Melissa, The Operator

This is a piece of character art for a project called ilovebees, a promotional campaign in the form of an ARG (alternate reality game) for the Xbox video game Halo 2.

This is my interpretation of the main character, Melissa, an AI from about five hundred years in the future who had found herself thrown back in time, fragmented and confused. I envisioned her as a hologram with endless connections to communication systems throughout her UNSC intelligence vessel, the Apocalypso. The full story of this art and the ilovebees ARG can be found here. Melissa is one hundred percent Adobe Illustrator, prepped for print in Photoshop.

Melissa-2014-alt-v4-full print image for web.jpg

Back in the summer of 2004, an alternate reality game called ilovebees took the internet by storm. It was unlike anything I had ever seen before (or since, for that matter) and it wound up building a community that still feels like we were all part of something singular, co-storytellers in a uniquely involving storyline, each contributing to something real. A genuine, shared experience between the players and the creators, as much as a fictional one between us and characters five hundred years in the future.

Frankly, it’s hard to explain to anyone who wasn’t involved at the time, and I won’t try to deconstruct the event here (a group of the developers got together in Portland to look back on the creation of ilovebees and the impact it’s had on the last ten years of viral marketing and art in the age of the internet. The recording of this panel was originally at StoryForward (storyforwardpodcast.com, which seems to be defunct here in 2021 as I update this paragraph — but it looks like it’s been saved here at archive.org). Here’s a synopsis on Halopedia, and a very brief summary on 42Entertainment.com (the company that produced this and other ARGs) to help you catch up on what all the fuss was about (or to push those feels if you were lucky enough to play along). 

From my own blog entry in November 2004:

Melissa was the central character in a massively interactive online puzzle game that played itself out over the several months leading up to November, all as a sort of underground marketing campaign for the release of Halo 2 on November 9th. Space here simply does not permit me to go into a detailed explanation, so just know that she's an artificial intelligence construct from the Halo universe (about 500 years in the future), the communications AI from a military spy vessel. Something happened in her time which caused her to be sent back in time to crash, badly damaged, onto a modern-day Web server (ilovebees.com - an innocuous page about honey and bees). So, by degrees, she enlisted the aid of thousands of real people (we called ourselves beekeepers) to help her put herself back together again so she could recover and return home.

Anyway, that fall, I was contacted by Gabriel (Mike Krahulik) over at Penny Arcade, asking me if I would contribute a piece of art for a charity auction for the Child's Play charity. I seem to recall it was the first time they did the art auction, and he was reaching out to artists – we knew each other through online online art forums and conventions – to get things kick started.

I knew he and Tycho (Jerry Holkins) had been involved in playing ilovebees and the game was massively popular, and I wanted to come up with something that would get a decently high bid at auction, so I decided to render my concept of the AI at the core of the game, Melissa, the Operator. After a week of work on it, I wound up with a 24x36 inch print that I shipped up to Seattle, and to the auction, which wound up raising a bid of $800 for Child’s Play. 

I also produced archival prints of the art myself and raised another chunk of money for the charity. So, pretty successful, all around!

Due to the popularity of Halo, and the signal boost from Penny Arcade, the original image wound up all over the Internet, eventually becoming the de facto unofficial official image of the character, and getting me my own entry in the Halopedia (update 2021: looks like my own entry has been edited out, but the Melissa artwork is still posted, so I’ve got that going for me. Which is nice.). Kristen Rutherford, the actress who voiced Melissa, even tracked me down when the image came to her attention, and we wound up becoming friends!

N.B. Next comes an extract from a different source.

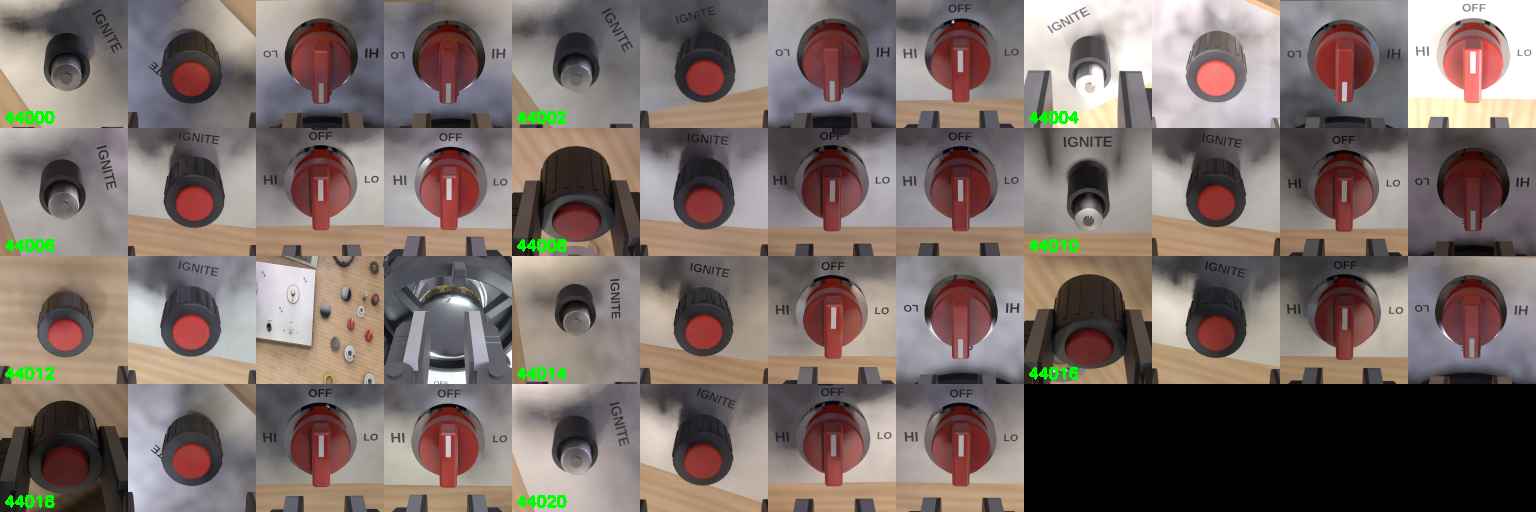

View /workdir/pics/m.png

Well, 2014 is the tenth anniversary of ilovebees and the art I did for the auction. I got it into my head that since 343 Industries has released an Anniversary edition of Halo 2, I should update Melissa and give her the same treatment. What a difference 10 years makes, to technology (I never could have done an Illustrator piece this complex on the 12-inch PowerBook I had at the time), and to my own abilities.

And so I present to you Melissa, the Operator, communications AI of the UNSC Apocalypso, Anniversary Edition.